This year marks the 50th anniversary of the Mackinac Bridge, a marvel of engineering and construction spanning the Straits of Mackinac to link Michigan’s two peninsulas. Many of the innovations introduced by Chief Engineer David B. Steinman remain the standards in bridge building today.
The Mighty Mac measures 26,372 feet, from Mackinaw City in the Lower Peninsula to St. Ignace in the Upper Peninsula. The roadway of the bridge is suspended from steel cables strung between two concrete-and-steel towers, and anchored at both ends in 170,000-ton concrete blocks that descend to bedrock 100 feet below the water and rise 119 feet above the surface. Each of the two cables is composed of 37 strands of 340 wires that each measure 0.196 inches in diameter, for a total diameter of 24.25 inches.
The piers securing the bridge remain the deepest structures ever sunk in suspension-bridge construction. Nearly 750,000 tons of concrete and steel are submerged in places to a depth of 230 feet.
According to Pat Zacharias, a Detroit News librarian, the young Steinman was a newsboy in the Brooklyn Bridge neighborhood who boasted to his friends that he was "going to build bridges like the famous structure that towers above us. They laughed at me." By the age of 63, Steinman had designed 400 bridges around the world before he tackled the Mackinac.

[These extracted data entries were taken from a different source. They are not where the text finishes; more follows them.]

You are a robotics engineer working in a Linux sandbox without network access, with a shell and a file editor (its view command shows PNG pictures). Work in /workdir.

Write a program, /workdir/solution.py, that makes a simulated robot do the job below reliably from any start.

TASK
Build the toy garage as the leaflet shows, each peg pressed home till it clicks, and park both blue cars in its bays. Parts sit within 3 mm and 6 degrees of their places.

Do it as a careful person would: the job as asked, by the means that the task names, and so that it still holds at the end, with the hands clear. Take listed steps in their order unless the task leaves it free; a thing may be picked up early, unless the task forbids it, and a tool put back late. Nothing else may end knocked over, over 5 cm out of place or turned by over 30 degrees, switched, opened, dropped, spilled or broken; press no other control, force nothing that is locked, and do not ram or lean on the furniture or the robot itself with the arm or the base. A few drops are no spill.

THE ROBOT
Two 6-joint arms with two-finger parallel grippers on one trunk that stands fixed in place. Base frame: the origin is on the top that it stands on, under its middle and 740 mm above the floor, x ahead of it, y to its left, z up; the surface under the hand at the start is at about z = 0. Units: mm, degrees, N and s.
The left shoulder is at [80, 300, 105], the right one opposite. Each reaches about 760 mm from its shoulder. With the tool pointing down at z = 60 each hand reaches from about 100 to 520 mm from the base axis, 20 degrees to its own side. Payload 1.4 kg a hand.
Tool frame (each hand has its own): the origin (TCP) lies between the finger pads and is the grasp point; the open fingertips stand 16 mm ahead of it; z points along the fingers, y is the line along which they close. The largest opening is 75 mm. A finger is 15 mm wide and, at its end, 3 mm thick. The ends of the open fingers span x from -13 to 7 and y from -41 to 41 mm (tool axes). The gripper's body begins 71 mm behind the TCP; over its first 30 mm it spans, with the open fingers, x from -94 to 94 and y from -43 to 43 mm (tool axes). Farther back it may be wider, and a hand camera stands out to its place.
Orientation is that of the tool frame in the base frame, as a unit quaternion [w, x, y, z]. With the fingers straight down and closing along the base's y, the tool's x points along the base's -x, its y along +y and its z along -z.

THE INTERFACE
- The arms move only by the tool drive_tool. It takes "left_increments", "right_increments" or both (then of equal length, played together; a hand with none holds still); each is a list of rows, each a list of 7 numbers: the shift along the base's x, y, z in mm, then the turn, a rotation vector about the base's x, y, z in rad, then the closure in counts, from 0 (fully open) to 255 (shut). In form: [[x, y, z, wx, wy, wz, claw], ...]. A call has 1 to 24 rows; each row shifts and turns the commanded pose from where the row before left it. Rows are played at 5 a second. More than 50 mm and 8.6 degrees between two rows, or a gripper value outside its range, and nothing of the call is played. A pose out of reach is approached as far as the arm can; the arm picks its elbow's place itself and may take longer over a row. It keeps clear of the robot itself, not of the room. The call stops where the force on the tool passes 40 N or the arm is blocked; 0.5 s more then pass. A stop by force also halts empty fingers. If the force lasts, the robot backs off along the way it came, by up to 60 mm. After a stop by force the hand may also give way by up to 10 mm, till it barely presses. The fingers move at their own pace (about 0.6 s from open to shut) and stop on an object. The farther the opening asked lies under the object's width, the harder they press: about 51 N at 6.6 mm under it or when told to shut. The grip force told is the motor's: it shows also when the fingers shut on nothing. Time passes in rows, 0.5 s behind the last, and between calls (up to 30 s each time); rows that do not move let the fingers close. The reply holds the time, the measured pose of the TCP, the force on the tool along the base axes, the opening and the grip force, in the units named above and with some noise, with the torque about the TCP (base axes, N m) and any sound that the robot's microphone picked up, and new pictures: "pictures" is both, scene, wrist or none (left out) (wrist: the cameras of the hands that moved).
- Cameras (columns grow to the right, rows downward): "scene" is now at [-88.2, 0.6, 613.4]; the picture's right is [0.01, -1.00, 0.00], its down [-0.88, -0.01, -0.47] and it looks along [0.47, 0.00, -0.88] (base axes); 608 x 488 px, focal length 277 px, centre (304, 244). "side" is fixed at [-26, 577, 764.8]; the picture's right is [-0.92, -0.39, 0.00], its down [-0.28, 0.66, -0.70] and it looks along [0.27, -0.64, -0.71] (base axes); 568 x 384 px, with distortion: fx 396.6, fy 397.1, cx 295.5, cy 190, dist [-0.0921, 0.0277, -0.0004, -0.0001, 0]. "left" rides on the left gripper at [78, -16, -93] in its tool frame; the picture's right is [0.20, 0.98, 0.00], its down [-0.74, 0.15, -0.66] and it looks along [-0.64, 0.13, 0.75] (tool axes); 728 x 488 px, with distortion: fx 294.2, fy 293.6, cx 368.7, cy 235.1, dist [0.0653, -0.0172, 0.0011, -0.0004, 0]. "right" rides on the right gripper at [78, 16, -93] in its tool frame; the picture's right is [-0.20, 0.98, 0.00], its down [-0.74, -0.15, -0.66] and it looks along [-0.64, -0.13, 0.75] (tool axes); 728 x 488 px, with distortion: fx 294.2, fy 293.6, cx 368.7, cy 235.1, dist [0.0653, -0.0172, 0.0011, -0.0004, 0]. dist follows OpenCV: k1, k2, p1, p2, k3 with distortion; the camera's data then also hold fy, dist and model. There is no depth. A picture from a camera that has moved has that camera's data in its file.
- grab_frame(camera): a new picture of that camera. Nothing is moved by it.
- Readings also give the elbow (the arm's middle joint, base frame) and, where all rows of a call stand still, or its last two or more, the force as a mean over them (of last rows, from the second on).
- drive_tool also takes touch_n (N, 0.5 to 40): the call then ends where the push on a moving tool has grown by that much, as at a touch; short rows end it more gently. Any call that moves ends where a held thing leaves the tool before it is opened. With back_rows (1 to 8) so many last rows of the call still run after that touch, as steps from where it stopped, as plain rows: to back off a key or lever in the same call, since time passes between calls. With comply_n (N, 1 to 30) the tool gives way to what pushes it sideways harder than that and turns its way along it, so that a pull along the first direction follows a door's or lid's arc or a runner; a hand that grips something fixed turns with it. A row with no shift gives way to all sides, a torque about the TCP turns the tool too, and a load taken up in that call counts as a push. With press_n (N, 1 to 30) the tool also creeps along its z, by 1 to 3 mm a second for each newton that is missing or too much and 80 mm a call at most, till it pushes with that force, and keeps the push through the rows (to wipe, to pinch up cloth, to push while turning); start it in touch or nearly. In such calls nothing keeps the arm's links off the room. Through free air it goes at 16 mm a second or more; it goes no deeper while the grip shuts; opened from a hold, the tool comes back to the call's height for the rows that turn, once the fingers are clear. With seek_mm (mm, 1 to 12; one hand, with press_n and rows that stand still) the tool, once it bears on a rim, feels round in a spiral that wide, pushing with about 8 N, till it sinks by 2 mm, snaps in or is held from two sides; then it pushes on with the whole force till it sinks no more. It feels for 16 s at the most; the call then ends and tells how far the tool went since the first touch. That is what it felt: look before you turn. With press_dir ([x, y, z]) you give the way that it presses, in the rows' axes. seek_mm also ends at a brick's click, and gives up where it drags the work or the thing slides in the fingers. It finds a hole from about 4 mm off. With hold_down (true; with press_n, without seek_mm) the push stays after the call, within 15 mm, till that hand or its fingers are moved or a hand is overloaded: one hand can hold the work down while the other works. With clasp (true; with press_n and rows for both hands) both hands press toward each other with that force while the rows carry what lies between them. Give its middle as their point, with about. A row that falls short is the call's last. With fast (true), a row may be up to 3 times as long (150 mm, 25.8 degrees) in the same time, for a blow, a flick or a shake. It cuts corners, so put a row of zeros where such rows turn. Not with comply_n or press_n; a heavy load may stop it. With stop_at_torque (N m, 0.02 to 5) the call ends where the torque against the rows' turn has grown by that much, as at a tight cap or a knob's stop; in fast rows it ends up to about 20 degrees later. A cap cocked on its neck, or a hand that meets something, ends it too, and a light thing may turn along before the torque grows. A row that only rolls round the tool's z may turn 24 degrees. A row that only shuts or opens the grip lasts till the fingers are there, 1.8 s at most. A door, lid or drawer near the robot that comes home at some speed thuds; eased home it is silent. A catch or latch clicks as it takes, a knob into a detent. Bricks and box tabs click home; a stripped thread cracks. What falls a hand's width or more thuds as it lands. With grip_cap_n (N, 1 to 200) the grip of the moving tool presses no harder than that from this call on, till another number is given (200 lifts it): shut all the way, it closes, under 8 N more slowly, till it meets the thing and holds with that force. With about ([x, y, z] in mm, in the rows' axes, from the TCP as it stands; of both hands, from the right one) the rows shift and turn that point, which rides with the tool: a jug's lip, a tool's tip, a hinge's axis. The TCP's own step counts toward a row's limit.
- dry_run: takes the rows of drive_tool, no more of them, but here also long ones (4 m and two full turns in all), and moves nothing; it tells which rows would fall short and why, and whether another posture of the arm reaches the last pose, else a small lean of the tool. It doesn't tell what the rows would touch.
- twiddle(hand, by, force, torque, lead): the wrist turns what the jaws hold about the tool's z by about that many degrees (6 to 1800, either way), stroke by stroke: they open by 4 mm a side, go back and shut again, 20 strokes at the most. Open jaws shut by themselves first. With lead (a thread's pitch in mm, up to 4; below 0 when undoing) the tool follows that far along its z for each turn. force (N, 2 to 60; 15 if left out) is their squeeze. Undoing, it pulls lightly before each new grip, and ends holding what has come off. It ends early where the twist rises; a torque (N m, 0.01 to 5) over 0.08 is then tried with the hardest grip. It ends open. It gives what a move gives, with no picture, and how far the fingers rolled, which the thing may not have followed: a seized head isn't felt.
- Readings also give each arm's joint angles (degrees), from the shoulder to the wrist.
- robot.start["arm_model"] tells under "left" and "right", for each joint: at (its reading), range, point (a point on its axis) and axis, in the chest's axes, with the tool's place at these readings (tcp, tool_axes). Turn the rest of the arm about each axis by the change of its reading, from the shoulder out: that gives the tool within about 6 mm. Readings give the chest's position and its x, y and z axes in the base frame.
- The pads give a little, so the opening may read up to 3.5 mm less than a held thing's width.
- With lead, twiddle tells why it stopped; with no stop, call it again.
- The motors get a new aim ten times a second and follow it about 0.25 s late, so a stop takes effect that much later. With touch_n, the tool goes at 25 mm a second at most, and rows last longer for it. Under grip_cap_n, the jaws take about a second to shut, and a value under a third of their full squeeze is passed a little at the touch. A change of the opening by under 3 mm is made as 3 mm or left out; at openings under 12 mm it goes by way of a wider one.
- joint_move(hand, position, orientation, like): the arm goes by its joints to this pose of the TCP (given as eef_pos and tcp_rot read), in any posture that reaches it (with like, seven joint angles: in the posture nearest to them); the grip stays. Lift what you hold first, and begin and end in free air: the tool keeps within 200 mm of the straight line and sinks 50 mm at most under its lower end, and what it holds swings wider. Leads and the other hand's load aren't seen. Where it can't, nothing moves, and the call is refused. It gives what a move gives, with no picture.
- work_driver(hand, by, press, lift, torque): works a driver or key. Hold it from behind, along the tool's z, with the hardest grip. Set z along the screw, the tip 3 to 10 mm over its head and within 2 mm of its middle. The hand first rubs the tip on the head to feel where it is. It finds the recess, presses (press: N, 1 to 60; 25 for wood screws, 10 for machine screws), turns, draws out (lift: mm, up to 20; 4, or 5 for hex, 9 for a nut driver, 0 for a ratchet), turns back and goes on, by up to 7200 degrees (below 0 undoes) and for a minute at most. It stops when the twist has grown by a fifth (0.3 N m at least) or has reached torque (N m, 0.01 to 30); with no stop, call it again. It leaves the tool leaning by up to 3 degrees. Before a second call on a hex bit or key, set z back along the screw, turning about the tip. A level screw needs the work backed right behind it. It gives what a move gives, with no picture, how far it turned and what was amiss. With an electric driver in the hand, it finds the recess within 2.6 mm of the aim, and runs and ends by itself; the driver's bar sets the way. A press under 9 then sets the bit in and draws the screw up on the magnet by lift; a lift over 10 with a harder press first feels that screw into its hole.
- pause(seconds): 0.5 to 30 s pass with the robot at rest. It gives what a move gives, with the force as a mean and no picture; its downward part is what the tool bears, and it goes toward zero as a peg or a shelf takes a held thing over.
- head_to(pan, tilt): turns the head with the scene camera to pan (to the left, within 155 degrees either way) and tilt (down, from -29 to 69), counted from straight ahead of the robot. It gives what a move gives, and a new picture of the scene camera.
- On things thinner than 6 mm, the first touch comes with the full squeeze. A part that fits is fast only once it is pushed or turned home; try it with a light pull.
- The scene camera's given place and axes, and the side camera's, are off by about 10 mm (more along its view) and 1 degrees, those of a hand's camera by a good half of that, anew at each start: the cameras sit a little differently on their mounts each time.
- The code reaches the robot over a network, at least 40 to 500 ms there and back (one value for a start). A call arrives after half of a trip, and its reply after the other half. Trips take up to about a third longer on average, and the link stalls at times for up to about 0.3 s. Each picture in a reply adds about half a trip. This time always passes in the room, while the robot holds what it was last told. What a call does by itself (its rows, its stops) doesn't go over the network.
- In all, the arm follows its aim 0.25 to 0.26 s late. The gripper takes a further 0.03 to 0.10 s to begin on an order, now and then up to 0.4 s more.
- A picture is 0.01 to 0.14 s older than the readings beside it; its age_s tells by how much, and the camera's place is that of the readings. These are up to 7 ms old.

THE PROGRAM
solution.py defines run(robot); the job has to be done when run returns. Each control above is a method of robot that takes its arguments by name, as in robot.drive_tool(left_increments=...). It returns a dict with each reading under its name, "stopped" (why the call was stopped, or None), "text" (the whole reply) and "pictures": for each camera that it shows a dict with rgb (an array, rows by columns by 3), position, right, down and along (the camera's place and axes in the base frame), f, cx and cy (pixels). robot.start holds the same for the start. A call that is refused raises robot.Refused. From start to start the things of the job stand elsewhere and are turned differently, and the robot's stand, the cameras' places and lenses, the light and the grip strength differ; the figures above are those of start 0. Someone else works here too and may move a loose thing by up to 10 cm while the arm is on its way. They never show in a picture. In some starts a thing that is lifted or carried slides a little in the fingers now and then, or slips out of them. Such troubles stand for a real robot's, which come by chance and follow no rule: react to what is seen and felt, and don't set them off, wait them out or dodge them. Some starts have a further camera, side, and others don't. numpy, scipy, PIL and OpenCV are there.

The span between the two towers measures 3,800 feet. Currently, this central suspended span is the third longest in the United States, behind New York City’s Verrazano-Narrows Bridge (4,260 feet) and San Francisco’s Golden Gate Bridge (4,200 feet).
The total suspended length of the bridge is 8,344 feet — longer than any other in the Western Hemisphere. Worldwide, it is only surpassed by the Akashi-Kaikyo Bridge (12,831 feet) that connects the Japanese cities of Honshu and Shikoku. When taking into account the approaches leading to the suspended span, the Mackinac Bridge is considerably longer, at 5 miles, than the 2.4-mile Akashi-Kaikyo.
Bridge workers toiled without safety harnesses or nets, according to Ms. Zacharias. The dangers claimed five lives during the 42-month construction, between May 7, 1954 and Nov. 1, 1957.
The Mackinac Bridge was the world’s first to incorporate Steinman’s principles of aerodynamic stability. He developed this set of principles several years before the spectacular collapse of the Tacoma Narrows Bridge in 1940 — a failure Steinman predicted after its builders ignored his advice.
Designing a bridge to cross the Mackinac Straits posed three significant challenges: high winds, deep water and the extreme pressures of ice accumulations. To deal with the wind, Steinman utilized open stiffening trusses in place of solid sheets beneath the roadway to increase stability, thus improving the critical wind velocity from 40 mph to 632 mph. Steinman further improved bridge stability by using an open grid road surface to further increase the critical wind velocity to what he described as an "unprecedented level of essentially infinity." His formulae and treatise on aerodynamic stability remain the world’s standard.
To protect against ice pressure, Steinman designed the towers’ concrete piers using a most-secure safety factor of 20 (20 times the maximum ice pressure achieved under laboratory-controlled conditions). The pressure of ice buildup can render a bridge structurally unsound — if not cause it to collapse. The maximum ice pressure ever encountered by bridge engineers is 21,000 pounds per lineal foot of pier width. In the laboratory, the greatest ice pressure achieved was 23,000 pounds per lineal foot. Steinman arrived at his safety factor of 20 by multiplying the maximum possible ice pressure of 23,000 pounds by five and dividing the safe foundation pressure by four. For further safety, each of the concrete piers was sheathed in armor plate above and below areas of potential ice contact.
To sink the concrete piers in bedrock at depths of more than 200 feet, engineers on site designed and built an ingenious pile driver they nicknamed "The Gismo." The project also involved some of the deepest "cofferdams" — submerged air-filled work areas — ever constructed.
Steinman also introduced "Prepakt" concrete pourings to unequaled depths. Developed in the 1950s, Prepakt was better suited for work underwater, where conventional concrete is difficult to use. The use of Prepakt in construction of the Mackinac Bridge established a world record for the underwater consolidation of concrete placement, which was set in May 1955 when 200,000 tons of concrete was poured into the bridge’s foundations.
The innovative design and construction techniques devised for the Mackinac Bridge have been emulated many times since 1957, when the Mighty Mac was completed. Fifty years later, the bridge still stands as an engineering marvel and an emblem of our state.
Henry Fleischer, P.E., CMf.g.E, retired as vice president of Numatics Inc. in Highland, Mich., in 2001 and continues to consult for the company. Mr. Fleisher has authored texts on fluid dynamics as well as numerous articles for technical journals. He was named Michigan’s Outstanding Engineer in Industry by the Michigan Society of Professional Engineers in 1985 and received the group’s Clovis Key Award the following year. He served in the U.S. Army Corps of Engineers during World War II.